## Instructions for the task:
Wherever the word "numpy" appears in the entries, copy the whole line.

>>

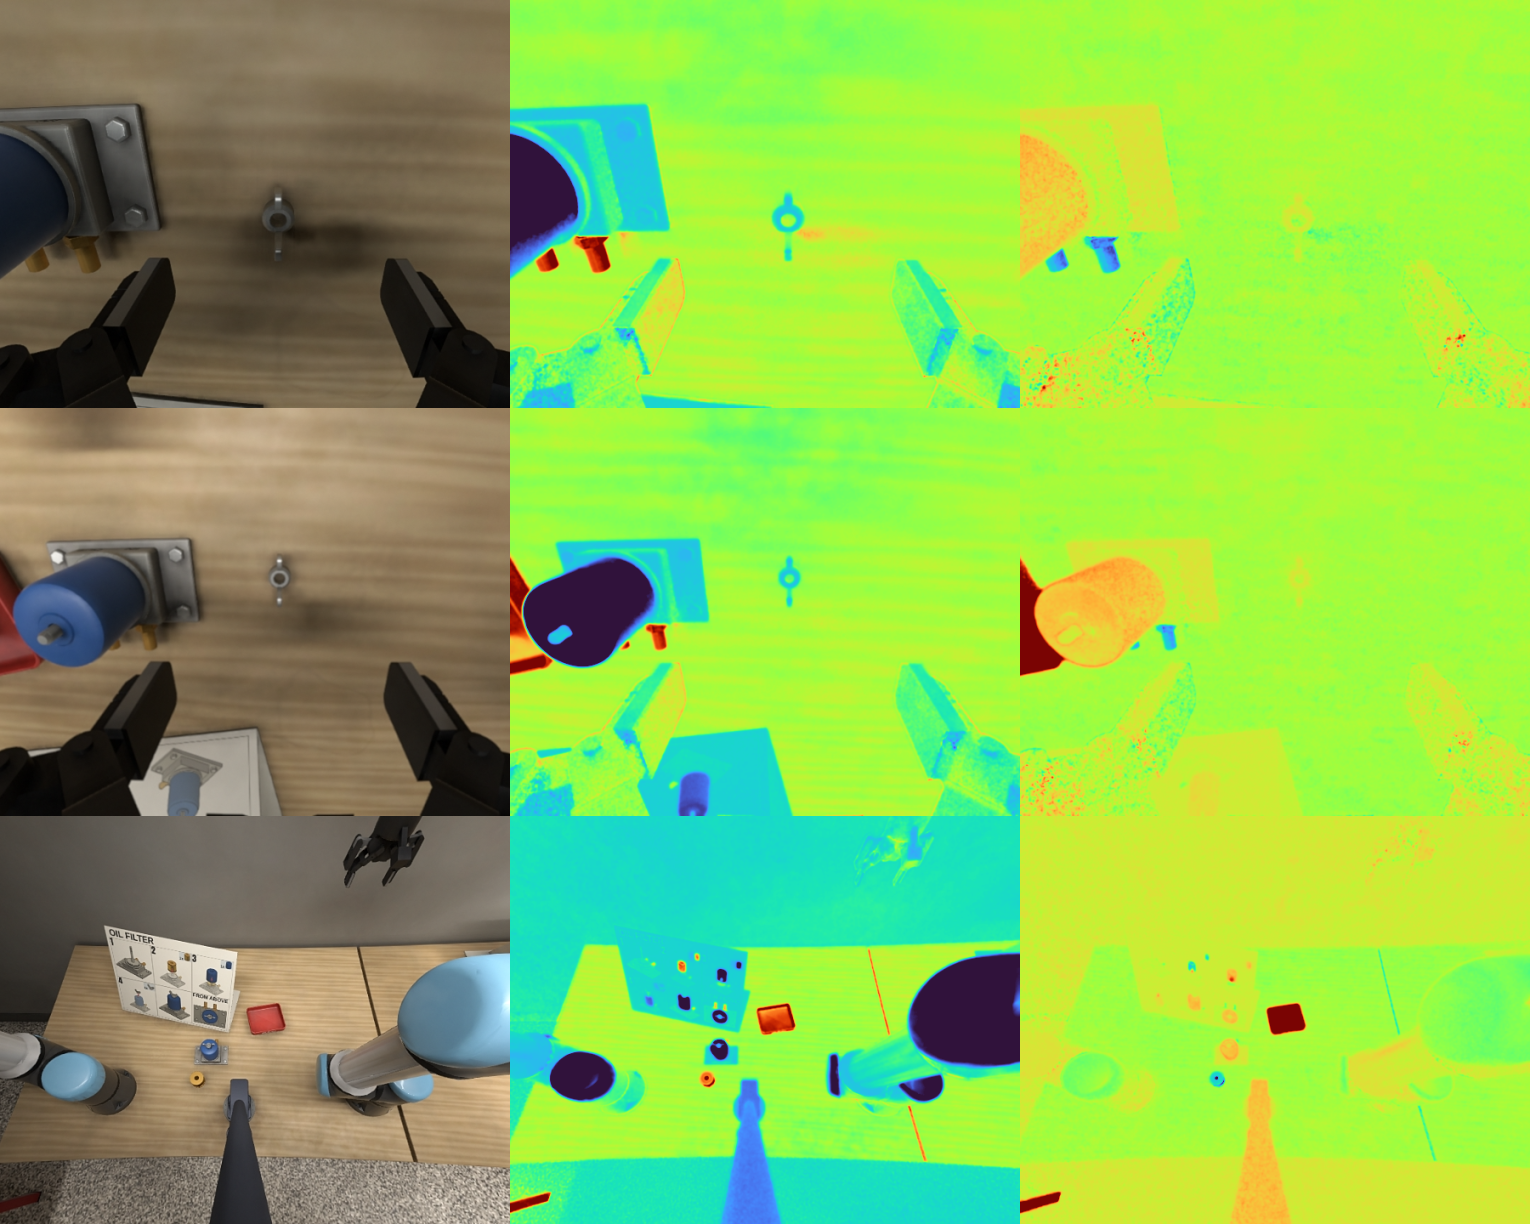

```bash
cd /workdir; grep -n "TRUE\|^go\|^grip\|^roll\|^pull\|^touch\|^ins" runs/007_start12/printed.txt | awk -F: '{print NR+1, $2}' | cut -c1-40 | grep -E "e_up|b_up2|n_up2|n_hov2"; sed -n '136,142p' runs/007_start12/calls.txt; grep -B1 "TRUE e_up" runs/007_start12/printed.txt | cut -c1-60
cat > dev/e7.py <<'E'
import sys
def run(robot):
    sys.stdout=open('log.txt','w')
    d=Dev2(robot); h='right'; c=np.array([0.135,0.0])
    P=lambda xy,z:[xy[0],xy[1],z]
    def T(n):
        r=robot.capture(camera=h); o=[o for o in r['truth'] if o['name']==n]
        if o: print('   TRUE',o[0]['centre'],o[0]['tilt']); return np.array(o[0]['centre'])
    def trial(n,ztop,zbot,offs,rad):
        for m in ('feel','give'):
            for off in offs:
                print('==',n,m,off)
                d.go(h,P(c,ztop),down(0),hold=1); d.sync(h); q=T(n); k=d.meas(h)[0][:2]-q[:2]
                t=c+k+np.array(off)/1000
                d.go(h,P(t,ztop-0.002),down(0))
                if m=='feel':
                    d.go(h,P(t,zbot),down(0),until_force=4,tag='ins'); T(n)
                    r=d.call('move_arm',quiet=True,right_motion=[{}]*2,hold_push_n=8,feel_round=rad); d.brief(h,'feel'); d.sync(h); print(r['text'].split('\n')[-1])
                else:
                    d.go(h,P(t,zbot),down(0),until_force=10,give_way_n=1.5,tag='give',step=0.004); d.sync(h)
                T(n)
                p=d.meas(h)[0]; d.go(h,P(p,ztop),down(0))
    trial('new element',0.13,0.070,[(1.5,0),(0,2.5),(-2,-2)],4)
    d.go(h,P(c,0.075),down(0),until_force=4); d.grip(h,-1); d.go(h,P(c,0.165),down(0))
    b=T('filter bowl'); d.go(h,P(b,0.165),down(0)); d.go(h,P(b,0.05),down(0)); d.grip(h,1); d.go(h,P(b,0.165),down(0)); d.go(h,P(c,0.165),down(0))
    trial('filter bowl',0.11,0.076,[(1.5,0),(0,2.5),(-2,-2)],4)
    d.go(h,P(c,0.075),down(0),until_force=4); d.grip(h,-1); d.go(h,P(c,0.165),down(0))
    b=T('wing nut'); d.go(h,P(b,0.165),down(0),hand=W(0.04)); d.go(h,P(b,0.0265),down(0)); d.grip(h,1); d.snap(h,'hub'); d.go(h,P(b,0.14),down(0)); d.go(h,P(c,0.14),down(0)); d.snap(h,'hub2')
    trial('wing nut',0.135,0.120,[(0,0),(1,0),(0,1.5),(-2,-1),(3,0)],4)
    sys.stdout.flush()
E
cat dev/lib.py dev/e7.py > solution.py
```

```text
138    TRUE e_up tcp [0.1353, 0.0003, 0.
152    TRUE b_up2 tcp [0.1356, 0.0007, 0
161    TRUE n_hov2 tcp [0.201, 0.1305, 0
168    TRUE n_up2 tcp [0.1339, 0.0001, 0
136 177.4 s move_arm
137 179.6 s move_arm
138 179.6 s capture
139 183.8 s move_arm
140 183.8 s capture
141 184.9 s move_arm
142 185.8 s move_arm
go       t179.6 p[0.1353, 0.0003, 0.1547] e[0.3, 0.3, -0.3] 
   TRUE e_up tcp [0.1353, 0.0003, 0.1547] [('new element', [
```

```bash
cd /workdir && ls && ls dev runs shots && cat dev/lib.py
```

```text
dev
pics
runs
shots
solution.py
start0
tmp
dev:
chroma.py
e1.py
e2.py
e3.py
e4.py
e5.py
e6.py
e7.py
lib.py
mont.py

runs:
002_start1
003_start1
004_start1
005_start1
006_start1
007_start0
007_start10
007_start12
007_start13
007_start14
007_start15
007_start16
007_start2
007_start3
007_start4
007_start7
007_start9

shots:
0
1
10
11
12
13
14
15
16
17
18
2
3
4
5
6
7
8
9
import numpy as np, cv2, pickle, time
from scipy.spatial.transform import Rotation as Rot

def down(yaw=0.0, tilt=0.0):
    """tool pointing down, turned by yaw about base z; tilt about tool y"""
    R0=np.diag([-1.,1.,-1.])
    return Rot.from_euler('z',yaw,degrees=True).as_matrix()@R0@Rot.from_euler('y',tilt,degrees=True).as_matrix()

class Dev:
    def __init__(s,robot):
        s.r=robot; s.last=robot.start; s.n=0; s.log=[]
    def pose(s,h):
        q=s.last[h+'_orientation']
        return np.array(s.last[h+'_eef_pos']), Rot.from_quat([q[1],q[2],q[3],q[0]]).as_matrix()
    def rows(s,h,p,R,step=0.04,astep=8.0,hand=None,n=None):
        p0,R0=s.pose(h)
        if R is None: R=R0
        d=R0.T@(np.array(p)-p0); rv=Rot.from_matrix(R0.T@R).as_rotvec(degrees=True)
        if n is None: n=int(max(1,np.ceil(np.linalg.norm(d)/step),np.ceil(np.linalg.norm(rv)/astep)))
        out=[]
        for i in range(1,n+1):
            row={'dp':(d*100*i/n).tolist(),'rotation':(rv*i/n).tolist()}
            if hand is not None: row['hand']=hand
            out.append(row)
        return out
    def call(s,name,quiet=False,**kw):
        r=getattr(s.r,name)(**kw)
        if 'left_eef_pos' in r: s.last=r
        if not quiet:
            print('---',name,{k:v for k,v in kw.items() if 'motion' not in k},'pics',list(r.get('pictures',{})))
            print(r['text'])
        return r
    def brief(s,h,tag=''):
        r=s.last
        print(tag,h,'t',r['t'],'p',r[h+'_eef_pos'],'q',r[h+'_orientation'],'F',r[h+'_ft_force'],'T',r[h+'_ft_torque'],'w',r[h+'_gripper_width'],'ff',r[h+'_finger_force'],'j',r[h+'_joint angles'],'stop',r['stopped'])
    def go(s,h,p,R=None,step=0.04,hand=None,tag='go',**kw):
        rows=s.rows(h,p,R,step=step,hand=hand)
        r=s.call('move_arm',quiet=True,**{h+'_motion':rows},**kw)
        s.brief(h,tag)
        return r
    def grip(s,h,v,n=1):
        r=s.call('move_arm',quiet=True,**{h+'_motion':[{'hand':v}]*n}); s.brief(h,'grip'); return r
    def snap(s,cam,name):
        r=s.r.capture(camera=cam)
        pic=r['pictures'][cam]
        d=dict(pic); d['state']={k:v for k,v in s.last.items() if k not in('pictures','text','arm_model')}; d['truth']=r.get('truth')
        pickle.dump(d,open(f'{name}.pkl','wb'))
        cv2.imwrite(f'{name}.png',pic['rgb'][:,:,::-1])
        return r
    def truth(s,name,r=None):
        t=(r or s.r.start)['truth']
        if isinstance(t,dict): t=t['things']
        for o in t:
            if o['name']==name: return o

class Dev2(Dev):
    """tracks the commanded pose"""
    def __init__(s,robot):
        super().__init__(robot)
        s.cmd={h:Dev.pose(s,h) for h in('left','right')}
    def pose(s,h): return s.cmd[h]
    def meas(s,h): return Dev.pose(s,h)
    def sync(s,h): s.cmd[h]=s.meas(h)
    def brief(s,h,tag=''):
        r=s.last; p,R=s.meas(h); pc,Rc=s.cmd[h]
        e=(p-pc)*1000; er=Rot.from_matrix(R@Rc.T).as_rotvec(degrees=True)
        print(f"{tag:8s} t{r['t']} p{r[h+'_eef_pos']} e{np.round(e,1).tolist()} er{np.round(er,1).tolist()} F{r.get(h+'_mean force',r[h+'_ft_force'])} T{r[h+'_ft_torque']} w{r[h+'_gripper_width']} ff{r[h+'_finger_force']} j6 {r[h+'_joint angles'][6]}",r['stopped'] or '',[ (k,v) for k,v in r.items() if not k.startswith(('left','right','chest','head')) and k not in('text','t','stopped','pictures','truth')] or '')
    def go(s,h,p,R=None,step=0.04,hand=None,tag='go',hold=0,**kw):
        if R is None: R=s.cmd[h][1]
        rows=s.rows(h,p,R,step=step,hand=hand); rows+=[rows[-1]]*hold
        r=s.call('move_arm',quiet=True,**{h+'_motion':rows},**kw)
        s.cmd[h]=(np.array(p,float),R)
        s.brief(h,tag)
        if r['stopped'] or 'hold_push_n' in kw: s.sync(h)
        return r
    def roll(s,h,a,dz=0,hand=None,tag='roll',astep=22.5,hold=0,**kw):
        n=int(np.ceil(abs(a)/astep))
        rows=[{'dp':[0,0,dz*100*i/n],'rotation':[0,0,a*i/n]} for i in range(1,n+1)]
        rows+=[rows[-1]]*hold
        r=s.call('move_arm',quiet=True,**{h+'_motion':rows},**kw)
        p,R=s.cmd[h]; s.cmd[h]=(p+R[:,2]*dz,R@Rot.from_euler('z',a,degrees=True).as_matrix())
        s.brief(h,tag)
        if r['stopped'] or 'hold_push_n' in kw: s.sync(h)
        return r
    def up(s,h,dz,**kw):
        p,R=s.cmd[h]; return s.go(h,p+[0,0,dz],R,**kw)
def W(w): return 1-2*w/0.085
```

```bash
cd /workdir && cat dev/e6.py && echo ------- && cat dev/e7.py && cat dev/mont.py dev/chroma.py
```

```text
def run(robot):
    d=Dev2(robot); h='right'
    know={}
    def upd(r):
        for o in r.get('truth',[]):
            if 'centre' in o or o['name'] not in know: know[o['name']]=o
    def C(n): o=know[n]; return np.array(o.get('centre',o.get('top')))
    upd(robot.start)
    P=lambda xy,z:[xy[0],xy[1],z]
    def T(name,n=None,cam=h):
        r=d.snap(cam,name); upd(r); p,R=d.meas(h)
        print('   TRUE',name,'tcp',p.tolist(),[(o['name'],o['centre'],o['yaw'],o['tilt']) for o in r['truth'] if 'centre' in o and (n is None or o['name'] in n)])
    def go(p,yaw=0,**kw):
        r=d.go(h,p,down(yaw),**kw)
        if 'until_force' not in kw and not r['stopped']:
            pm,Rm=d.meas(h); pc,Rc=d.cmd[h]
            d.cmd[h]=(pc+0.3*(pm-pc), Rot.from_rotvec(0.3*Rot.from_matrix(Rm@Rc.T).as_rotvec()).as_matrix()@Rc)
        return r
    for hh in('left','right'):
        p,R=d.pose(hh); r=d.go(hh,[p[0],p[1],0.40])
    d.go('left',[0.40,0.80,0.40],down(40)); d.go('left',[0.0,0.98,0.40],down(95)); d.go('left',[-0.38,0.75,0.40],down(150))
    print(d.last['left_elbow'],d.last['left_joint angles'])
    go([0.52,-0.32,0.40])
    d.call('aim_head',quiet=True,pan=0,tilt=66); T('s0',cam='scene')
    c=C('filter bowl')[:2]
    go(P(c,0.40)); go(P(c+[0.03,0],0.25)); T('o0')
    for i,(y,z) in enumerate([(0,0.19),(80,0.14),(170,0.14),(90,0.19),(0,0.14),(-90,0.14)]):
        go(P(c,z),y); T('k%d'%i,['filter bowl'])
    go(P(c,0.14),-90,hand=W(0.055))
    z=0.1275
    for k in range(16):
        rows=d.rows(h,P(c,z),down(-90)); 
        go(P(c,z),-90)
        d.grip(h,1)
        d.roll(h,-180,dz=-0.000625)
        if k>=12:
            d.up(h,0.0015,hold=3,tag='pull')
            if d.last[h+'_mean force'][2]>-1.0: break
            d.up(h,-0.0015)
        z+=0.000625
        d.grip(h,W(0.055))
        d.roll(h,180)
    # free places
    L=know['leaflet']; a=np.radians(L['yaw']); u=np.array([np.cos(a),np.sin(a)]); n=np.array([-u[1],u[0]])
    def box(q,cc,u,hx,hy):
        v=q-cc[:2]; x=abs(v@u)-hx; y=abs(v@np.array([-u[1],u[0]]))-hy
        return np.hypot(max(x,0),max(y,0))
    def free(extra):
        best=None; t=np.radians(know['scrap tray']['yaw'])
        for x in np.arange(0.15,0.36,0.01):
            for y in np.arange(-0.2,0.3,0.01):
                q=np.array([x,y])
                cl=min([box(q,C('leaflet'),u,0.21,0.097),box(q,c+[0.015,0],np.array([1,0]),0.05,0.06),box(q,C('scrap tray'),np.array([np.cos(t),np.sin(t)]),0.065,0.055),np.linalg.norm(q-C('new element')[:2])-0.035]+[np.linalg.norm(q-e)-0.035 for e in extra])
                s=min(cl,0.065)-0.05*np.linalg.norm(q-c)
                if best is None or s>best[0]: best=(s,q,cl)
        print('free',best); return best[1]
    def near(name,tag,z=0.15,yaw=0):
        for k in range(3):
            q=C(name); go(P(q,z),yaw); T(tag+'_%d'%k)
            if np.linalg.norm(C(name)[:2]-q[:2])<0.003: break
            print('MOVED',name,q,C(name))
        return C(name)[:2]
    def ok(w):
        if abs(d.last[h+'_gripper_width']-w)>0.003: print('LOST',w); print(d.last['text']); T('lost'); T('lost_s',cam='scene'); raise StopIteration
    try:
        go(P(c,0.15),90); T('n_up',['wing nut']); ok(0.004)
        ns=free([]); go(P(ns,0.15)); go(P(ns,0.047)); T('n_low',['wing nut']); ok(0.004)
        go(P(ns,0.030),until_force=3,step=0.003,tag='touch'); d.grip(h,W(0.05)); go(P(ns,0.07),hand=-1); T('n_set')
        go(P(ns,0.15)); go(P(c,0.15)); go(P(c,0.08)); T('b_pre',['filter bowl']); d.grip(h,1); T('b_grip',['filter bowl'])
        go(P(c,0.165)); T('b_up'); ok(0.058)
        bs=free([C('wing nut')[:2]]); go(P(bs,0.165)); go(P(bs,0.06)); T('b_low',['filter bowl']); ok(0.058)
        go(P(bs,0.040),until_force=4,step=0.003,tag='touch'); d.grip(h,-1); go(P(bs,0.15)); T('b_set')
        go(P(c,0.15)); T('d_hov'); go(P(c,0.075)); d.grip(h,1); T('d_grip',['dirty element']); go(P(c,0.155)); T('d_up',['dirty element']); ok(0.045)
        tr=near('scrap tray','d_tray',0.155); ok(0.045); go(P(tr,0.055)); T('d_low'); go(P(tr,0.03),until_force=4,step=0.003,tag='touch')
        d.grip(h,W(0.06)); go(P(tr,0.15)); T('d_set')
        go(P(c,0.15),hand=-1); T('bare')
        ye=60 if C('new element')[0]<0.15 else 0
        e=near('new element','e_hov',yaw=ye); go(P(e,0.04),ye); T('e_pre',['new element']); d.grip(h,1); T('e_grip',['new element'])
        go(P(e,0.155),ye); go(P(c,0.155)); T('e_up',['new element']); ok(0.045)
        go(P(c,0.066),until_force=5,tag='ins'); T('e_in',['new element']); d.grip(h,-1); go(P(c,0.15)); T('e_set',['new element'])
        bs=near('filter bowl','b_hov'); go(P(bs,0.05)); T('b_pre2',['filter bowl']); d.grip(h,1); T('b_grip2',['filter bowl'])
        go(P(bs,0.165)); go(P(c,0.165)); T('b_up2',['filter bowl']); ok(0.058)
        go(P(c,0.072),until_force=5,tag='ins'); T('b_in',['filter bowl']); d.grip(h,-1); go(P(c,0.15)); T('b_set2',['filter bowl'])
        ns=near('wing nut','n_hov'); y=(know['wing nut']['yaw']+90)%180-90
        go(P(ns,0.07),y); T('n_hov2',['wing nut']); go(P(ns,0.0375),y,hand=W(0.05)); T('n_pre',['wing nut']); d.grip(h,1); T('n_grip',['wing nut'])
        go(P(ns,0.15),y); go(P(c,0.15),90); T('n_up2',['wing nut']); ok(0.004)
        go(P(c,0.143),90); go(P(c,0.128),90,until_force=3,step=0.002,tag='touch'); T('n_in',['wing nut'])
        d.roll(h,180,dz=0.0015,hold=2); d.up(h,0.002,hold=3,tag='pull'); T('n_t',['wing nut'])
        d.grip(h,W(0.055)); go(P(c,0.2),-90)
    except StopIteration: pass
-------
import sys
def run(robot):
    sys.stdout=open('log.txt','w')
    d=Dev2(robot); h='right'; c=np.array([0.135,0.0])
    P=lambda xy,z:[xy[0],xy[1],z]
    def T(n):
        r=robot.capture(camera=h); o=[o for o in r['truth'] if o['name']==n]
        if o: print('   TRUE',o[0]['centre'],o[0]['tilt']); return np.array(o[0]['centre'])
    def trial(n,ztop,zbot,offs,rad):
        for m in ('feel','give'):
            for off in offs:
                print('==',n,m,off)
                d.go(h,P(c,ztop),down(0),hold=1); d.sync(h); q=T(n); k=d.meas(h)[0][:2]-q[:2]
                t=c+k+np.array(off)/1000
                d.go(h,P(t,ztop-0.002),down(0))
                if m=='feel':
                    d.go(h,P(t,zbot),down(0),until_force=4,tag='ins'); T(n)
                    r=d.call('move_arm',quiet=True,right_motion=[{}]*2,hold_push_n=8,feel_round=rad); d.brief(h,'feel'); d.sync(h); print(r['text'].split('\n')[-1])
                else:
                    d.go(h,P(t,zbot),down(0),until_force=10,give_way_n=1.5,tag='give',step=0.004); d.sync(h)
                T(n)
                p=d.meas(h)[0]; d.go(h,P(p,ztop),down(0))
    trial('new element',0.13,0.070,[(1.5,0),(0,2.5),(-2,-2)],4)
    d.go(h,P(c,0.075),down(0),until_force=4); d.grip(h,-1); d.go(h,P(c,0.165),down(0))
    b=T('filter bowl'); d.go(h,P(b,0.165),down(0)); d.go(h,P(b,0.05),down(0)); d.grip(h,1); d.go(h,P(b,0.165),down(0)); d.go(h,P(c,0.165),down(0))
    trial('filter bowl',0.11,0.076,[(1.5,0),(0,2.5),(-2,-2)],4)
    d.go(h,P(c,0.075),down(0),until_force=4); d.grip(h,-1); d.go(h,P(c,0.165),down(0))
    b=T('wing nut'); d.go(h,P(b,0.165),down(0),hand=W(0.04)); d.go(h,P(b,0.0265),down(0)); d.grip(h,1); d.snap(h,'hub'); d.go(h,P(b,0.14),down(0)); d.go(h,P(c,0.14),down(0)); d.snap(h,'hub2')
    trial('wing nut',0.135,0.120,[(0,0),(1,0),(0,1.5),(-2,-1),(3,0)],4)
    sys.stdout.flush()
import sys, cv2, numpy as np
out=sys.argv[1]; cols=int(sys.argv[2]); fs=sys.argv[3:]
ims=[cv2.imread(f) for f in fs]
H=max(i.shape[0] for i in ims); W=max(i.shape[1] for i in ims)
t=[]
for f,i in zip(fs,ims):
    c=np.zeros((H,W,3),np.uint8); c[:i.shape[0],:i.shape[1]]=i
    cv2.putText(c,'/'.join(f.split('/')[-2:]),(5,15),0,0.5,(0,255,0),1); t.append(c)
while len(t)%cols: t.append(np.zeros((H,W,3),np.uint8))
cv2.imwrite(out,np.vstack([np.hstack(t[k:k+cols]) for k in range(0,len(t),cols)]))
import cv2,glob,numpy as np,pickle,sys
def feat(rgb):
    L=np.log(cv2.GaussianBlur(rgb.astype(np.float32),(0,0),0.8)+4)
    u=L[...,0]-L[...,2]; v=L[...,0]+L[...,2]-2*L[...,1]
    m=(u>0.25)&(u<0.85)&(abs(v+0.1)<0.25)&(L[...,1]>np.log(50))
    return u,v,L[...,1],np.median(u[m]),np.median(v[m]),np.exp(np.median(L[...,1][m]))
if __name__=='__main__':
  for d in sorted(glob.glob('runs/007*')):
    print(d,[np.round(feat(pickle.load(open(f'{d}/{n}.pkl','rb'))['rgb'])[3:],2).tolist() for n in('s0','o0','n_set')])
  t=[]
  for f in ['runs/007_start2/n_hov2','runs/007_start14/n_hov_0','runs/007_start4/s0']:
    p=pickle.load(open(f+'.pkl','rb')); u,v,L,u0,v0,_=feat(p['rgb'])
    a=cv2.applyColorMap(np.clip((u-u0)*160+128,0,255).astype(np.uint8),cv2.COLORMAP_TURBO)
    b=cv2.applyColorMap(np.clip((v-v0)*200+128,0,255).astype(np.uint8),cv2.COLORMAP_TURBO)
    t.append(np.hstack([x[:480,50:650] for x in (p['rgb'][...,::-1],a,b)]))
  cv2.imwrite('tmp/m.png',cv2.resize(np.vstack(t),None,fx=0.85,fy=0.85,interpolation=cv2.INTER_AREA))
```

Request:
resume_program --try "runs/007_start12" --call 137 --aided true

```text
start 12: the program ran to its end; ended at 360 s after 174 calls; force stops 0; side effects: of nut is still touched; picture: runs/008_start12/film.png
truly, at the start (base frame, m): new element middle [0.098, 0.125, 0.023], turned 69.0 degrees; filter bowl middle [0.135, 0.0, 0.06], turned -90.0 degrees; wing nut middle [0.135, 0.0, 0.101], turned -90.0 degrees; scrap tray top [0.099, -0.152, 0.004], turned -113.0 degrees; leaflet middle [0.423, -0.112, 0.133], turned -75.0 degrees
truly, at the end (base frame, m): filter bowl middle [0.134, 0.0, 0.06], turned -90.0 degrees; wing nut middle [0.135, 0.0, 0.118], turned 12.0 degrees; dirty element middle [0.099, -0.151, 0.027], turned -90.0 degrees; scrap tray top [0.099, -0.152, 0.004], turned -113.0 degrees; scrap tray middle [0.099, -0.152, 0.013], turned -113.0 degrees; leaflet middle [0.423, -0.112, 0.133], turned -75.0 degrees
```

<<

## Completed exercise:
import numpy as np, cv2, pickle, time
import sys, cv2, numpy as np
import cv2,glob,numpy as np,pickle,sys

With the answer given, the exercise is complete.